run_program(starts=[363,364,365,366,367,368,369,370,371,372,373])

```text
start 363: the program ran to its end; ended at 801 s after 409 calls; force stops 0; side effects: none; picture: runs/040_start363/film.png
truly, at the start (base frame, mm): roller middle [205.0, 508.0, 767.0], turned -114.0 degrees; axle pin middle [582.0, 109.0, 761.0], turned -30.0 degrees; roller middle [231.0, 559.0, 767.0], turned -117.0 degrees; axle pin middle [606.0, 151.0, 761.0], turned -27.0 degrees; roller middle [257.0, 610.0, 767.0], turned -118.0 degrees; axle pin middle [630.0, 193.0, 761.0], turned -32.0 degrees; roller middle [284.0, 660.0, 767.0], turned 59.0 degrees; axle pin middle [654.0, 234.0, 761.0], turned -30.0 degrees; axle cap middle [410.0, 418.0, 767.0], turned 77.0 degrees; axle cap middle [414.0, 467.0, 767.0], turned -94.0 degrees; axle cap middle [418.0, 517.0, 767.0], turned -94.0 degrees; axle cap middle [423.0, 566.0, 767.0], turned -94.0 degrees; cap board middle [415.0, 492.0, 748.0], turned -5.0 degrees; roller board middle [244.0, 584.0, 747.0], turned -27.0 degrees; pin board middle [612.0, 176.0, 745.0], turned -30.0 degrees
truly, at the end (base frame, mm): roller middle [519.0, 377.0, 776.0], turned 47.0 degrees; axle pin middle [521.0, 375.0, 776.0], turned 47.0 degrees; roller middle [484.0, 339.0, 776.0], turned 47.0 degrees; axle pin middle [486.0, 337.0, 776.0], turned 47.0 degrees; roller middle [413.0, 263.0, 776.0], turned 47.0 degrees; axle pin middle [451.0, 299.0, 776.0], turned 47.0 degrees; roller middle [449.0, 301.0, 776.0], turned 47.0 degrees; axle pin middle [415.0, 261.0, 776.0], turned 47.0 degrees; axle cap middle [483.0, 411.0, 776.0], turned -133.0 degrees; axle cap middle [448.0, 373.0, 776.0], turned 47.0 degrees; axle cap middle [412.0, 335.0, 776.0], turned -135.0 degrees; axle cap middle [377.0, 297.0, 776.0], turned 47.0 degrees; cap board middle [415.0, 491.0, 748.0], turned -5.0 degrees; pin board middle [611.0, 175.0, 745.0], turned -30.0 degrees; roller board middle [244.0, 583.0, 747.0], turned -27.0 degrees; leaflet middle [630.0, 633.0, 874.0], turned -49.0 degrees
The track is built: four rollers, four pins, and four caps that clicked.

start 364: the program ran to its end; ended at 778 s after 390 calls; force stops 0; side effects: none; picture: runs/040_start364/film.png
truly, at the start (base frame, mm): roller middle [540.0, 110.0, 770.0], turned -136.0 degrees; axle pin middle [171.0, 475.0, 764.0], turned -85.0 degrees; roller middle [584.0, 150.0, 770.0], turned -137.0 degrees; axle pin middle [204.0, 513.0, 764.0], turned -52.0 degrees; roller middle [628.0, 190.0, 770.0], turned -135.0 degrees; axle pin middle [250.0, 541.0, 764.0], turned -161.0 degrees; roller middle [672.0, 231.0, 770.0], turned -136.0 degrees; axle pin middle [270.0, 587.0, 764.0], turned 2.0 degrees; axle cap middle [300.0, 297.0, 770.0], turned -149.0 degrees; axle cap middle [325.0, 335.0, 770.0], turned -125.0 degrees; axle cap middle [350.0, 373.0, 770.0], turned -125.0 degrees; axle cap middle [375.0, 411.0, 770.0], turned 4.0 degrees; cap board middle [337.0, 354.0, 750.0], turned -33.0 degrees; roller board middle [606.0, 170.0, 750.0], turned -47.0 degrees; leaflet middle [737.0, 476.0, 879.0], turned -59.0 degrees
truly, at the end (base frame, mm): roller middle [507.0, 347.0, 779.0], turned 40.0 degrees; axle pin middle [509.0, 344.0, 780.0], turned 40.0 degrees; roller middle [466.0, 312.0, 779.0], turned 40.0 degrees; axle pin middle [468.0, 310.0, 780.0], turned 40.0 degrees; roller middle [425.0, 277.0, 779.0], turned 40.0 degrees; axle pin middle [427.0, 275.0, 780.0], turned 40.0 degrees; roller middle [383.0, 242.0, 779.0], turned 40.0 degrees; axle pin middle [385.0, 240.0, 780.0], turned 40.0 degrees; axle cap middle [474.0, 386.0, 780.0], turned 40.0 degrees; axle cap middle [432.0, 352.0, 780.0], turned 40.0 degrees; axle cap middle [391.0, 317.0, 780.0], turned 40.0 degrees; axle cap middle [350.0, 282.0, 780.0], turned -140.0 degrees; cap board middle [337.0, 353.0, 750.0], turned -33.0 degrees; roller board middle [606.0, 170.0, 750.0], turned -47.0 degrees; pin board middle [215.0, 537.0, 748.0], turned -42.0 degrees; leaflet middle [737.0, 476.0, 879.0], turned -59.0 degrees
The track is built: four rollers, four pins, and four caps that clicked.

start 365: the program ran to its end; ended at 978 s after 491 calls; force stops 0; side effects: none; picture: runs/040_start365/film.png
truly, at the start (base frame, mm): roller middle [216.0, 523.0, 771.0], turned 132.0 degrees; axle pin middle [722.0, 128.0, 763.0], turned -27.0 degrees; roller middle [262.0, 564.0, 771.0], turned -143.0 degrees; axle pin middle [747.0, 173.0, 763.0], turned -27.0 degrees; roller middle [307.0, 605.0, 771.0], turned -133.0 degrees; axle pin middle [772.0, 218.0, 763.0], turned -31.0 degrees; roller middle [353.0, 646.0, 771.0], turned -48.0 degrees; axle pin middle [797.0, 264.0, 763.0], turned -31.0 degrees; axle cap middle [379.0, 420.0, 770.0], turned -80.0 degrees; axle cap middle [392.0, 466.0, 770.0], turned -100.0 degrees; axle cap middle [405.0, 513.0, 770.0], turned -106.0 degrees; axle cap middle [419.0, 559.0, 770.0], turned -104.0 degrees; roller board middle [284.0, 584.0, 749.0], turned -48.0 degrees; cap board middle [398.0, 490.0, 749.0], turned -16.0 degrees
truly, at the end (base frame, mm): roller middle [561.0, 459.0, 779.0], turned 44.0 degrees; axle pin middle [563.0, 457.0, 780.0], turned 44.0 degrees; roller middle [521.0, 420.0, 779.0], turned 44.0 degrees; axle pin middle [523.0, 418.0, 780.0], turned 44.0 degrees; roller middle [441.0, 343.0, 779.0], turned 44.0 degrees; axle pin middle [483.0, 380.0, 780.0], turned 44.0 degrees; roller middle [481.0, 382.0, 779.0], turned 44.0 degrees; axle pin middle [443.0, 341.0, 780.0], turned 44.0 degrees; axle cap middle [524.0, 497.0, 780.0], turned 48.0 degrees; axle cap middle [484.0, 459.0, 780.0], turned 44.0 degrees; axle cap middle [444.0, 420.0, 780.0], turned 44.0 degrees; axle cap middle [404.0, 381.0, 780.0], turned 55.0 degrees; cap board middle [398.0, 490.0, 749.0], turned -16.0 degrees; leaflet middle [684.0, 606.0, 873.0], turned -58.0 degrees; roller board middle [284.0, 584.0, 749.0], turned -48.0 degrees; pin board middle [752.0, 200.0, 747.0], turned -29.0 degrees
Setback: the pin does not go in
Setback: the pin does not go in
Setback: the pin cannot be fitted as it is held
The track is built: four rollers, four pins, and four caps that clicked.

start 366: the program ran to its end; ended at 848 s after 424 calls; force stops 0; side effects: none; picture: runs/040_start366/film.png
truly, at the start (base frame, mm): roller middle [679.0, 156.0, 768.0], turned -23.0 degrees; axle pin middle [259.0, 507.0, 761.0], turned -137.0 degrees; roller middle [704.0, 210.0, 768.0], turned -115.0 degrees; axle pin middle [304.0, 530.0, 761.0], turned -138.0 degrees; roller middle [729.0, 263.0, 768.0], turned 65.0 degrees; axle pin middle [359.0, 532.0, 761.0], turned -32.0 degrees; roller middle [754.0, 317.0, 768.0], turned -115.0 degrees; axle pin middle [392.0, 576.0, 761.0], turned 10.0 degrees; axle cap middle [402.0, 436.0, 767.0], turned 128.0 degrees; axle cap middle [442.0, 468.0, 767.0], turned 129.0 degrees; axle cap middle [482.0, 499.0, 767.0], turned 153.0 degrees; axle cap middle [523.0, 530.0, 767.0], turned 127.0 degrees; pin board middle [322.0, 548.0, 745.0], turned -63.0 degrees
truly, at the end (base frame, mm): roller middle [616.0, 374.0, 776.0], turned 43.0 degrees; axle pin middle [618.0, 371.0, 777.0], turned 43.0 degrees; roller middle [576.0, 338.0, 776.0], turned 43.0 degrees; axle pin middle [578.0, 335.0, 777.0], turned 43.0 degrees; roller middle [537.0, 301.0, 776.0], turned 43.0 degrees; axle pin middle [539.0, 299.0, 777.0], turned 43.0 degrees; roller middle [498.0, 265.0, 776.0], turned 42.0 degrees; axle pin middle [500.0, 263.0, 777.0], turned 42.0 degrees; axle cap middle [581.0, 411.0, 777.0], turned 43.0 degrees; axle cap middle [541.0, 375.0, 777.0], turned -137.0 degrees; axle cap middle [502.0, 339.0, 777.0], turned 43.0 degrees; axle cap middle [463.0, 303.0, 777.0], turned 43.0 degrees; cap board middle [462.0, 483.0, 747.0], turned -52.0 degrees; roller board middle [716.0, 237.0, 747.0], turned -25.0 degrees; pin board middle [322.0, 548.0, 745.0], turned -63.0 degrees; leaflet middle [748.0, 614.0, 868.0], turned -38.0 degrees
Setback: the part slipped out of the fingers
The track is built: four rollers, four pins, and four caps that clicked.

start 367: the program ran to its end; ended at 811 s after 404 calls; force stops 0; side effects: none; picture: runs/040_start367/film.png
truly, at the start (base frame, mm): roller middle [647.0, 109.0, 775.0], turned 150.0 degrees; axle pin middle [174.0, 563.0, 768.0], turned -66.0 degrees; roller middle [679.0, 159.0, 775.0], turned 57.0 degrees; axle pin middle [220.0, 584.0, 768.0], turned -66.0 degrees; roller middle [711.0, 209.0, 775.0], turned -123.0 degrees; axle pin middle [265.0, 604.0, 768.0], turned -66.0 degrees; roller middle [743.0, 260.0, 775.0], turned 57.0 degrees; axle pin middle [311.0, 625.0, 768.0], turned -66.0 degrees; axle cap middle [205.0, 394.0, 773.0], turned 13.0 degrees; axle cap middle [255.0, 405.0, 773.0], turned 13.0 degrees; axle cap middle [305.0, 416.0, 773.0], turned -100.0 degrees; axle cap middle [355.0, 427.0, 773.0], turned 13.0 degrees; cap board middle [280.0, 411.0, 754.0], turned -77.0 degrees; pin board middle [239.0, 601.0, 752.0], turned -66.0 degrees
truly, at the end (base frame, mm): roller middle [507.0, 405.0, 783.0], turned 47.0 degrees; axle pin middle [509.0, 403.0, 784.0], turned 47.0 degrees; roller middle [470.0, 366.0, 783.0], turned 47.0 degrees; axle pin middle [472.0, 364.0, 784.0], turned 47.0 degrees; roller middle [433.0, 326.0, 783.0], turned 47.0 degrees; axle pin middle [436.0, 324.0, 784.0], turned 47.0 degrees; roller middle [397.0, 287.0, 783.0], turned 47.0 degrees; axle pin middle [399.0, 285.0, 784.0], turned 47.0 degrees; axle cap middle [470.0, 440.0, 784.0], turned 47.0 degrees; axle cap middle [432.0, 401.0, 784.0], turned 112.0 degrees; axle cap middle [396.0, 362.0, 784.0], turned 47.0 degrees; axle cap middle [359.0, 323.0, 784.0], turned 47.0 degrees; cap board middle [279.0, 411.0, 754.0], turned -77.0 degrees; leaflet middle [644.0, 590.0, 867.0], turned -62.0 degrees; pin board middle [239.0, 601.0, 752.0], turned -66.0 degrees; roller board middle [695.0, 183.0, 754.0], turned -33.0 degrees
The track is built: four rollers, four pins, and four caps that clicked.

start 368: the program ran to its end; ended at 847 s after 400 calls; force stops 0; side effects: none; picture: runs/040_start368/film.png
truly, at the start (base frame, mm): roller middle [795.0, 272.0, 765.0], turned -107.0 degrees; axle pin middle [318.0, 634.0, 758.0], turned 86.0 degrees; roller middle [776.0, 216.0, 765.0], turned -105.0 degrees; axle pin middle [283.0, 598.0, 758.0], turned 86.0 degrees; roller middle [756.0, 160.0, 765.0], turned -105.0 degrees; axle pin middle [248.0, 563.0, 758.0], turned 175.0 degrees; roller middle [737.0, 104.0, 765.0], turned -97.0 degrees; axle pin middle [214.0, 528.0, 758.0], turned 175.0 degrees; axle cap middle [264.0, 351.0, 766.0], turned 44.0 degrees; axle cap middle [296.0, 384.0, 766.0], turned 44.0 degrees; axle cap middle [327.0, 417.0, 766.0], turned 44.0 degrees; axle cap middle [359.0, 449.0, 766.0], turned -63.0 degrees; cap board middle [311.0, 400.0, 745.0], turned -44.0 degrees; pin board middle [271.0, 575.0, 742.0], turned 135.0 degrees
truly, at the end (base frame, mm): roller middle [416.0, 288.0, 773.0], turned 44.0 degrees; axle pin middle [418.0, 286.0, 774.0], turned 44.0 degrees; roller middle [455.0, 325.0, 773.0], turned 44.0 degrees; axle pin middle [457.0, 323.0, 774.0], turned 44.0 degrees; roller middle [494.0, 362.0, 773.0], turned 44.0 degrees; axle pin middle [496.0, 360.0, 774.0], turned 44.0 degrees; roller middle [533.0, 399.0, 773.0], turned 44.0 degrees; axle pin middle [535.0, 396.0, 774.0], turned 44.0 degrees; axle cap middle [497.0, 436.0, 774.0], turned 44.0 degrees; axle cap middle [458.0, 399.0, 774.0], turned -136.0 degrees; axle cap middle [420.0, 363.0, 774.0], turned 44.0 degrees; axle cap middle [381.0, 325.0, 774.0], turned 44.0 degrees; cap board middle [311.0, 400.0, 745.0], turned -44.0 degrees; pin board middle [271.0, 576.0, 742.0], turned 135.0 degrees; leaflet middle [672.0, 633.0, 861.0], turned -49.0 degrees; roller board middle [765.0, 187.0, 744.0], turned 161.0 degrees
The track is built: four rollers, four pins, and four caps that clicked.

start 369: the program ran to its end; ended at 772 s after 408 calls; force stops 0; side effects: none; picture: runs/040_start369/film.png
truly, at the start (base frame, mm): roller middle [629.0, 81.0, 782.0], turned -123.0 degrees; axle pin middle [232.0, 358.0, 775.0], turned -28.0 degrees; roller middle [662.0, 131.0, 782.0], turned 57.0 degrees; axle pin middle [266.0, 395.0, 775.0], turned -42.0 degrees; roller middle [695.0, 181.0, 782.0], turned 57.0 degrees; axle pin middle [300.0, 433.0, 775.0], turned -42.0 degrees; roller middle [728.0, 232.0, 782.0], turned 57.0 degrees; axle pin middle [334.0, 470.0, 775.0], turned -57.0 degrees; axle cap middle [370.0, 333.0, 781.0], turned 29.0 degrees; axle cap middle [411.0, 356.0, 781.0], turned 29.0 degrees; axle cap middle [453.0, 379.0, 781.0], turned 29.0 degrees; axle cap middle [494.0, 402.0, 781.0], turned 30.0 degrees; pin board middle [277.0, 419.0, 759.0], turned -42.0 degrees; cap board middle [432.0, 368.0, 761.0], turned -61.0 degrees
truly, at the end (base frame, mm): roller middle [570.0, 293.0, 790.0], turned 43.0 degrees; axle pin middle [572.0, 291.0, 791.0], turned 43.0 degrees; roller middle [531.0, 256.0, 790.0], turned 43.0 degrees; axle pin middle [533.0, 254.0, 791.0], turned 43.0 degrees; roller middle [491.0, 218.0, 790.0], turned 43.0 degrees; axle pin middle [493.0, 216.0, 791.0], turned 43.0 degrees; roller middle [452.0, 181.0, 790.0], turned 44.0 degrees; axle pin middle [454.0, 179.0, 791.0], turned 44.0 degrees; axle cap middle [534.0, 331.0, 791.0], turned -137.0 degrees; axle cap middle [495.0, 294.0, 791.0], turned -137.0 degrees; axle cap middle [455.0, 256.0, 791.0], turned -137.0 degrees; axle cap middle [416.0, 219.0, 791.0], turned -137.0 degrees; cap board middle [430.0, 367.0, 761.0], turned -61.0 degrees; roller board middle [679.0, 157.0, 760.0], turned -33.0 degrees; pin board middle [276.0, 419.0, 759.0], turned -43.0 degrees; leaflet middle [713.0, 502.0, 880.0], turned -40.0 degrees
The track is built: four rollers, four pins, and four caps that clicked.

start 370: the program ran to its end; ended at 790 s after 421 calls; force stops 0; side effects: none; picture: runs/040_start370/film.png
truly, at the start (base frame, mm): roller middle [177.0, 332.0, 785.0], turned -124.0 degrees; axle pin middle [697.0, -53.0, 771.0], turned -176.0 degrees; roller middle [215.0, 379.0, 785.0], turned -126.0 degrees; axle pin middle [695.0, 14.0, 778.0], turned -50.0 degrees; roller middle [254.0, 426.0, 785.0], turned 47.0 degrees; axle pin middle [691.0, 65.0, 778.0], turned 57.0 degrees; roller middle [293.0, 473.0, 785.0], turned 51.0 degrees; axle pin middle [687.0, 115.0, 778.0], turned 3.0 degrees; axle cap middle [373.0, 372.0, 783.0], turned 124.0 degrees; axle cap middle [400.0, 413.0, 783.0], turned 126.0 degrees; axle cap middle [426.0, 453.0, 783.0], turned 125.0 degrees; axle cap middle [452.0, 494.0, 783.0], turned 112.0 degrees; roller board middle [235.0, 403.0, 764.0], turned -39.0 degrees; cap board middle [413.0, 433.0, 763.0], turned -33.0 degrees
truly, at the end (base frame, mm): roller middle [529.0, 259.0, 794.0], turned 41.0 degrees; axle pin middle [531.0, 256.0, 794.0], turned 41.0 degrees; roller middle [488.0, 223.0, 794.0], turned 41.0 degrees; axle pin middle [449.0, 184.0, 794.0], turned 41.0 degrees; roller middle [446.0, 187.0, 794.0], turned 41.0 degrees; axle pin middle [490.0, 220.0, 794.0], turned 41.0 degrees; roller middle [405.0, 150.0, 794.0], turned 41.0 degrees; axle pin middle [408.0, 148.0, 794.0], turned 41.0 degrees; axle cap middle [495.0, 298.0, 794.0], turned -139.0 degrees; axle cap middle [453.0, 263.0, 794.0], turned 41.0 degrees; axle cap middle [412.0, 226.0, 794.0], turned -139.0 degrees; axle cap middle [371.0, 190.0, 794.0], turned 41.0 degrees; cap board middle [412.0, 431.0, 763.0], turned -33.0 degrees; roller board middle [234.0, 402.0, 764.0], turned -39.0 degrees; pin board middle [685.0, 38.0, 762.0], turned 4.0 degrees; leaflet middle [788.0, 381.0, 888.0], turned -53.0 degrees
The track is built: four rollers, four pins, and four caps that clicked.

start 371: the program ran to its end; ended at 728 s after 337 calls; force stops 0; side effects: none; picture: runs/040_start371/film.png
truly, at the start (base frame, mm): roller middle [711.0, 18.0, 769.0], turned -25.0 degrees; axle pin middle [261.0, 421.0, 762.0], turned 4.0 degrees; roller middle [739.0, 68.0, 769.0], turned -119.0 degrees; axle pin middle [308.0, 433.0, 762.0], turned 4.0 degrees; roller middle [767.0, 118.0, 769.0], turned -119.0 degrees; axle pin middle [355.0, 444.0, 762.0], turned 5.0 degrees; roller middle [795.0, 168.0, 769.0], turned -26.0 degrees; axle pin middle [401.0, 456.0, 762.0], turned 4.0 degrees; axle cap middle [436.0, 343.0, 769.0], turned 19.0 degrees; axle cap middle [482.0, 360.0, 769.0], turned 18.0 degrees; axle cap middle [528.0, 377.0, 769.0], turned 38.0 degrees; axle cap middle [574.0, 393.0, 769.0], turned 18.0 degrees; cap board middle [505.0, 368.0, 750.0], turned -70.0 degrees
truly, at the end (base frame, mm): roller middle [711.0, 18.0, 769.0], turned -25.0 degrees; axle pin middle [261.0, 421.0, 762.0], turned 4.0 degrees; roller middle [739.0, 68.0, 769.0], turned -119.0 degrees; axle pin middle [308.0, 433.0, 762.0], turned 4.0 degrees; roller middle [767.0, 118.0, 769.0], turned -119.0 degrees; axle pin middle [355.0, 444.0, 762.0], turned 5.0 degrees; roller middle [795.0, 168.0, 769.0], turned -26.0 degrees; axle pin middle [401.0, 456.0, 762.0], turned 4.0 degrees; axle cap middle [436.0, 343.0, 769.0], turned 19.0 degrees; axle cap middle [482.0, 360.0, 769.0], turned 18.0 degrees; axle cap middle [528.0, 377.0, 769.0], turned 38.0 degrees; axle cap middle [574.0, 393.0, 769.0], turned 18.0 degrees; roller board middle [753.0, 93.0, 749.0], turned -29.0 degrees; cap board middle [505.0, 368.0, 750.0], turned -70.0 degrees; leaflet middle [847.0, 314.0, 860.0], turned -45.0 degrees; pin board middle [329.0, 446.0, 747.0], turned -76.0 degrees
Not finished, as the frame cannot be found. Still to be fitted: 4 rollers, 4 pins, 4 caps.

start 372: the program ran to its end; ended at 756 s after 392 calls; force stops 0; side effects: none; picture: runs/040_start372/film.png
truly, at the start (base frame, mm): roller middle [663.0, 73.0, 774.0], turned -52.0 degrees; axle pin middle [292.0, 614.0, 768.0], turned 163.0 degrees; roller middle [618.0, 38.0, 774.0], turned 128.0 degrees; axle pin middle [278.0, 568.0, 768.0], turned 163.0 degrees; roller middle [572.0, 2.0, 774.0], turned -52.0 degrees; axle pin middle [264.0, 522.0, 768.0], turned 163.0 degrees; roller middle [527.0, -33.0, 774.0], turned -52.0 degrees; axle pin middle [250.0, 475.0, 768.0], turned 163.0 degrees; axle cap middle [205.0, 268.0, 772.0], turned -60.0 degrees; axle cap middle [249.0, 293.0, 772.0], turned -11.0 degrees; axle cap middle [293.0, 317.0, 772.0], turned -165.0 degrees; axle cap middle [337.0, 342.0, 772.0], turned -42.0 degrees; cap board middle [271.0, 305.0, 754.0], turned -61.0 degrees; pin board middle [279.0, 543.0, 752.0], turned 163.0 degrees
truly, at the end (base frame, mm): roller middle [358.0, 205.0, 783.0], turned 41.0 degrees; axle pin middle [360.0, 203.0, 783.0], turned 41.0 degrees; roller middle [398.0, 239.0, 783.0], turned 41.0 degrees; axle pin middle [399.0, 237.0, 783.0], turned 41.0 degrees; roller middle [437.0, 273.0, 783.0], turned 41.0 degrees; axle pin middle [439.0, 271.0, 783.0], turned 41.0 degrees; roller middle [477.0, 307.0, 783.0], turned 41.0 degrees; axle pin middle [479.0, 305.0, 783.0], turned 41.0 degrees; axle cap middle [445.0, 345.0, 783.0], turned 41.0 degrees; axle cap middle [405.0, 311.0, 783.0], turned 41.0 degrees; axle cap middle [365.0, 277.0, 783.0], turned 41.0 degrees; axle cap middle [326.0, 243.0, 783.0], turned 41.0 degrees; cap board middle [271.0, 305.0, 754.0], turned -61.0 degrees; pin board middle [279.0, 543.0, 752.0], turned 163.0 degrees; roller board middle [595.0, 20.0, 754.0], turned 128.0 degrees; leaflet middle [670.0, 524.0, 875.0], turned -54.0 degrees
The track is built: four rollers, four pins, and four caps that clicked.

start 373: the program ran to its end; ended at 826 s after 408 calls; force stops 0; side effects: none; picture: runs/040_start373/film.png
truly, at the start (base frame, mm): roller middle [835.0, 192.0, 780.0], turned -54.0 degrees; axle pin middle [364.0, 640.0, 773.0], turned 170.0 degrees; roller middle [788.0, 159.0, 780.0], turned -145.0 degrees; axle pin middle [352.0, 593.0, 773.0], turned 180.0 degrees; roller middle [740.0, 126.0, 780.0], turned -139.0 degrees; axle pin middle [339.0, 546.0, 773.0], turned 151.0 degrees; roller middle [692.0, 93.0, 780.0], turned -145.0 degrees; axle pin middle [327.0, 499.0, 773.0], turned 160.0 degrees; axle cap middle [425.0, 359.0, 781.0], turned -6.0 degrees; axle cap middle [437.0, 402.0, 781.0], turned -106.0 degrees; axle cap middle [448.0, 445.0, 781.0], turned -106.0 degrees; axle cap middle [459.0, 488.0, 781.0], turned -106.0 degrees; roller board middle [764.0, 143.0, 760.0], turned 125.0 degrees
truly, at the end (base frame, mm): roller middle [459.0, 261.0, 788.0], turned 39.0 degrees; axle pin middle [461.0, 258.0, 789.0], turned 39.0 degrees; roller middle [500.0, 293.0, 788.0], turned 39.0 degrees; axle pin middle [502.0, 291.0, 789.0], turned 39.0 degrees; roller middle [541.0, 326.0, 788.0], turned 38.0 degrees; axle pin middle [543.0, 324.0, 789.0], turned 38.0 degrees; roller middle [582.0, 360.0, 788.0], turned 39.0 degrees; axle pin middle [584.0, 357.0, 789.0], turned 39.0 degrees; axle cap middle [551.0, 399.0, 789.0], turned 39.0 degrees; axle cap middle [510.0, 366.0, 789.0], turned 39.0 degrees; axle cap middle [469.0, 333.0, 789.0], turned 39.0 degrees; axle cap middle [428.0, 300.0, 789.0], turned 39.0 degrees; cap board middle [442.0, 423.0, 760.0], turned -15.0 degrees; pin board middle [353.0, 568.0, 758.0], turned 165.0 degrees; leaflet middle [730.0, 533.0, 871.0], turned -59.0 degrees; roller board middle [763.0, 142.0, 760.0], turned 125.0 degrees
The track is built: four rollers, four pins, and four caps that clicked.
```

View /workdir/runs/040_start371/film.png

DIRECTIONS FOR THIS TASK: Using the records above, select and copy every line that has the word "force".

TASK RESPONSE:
start 363: the program ran to its end; ended at 801 s after 409 calls; force stops 0; side effects: none; picture: runs/040_start363/film.png
start 364: the program ran to its end; ended at 778 s after 390 calls; force stops 0; side effects: none; picture: runs/040_start364/film.png
start 365: the program ran to its end; ended at 978 s after 491 calls; force stops 0; side effects: none; picture: runs/040_start365/film.png
start 366: the program ran to its end; ended at 848 s after 424 calls; force stops 0; side effects: none; picture: runs/040_start366/film.png
start 367: the program ran to its end; ended at 811 s after 404 calls; force stops 0; side effects: none; picture: runs/040_start367/film.png
start 368: the program ran to its end; ended at 847 s after 400 calls; force stops 0; side effects: none; picture: runs/040_start368/film.png
start 369: the program ran to its end; ended at 772 s after 408 calls; force stops 0; side effects: none; picture: runs/040_start369/film.png
start 370: the program ran to its end; ended at 790 s after 421 calls; force stops 0; side effects: none; picture: runs/040_start370/film.png
start 371: the program ran to its end; ended at 728 s after 337 calls; force stops 0; side effects: none; picture: runs/040_start371/film.png
start 372: the program ran to its end; ended at 756 s after 392 calls; force stops 0; side effects: none; picture: runs/040_start372/film.png
start 373: the program ran to its end; ended at 826 s after 408 calls; force stops 0; side effects: none; picture: runs/040_start373/film.png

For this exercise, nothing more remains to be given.